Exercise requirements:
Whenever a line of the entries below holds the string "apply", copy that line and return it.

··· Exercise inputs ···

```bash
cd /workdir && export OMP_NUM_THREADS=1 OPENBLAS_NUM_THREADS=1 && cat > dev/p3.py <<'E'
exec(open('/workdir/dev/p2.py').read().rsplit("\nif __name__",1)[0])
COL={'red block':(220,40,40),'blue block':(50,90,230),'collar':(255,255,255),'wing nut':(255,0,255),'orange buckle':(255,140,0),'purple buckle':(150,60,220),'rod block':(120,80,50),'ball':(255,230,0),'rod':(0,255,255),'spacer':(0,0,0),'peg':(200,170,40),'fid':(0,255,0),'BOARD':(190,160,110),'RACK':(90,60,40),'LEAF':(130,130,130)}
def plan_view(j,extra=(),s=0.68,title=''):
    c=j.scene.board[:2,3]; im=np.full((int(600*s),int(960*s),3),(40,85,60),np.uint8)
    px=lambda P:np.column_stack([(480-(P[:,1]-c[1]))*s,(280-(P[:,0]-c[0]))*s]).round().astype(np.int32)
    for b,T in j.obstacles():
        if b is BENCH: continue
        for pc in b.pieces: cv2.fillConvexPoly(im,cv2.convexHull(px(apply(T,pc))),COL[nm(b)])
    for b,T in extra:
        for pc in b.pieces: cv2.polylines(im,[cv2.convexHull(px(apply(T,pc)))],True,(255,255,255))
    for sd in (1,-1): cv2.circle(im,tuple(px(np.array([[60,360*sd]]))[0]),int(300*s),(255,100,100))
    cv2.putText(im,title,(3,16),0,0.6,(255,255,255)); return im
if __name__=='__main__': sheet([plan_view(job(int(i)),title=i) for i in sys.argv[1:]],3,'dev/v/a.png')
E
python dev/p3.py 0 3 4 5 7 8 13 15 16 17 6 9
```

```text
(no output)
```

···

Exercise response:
        for pc in b.pieces: cv2.fillConvexPoly(im,cv2.convexHull(px(apply(T,pc))),COL[nm(b)])
        for pc in b.pieces: cv2.polylines(im,[cv2.convexHull(px(apply(T,pc)))],True,(255,255,255))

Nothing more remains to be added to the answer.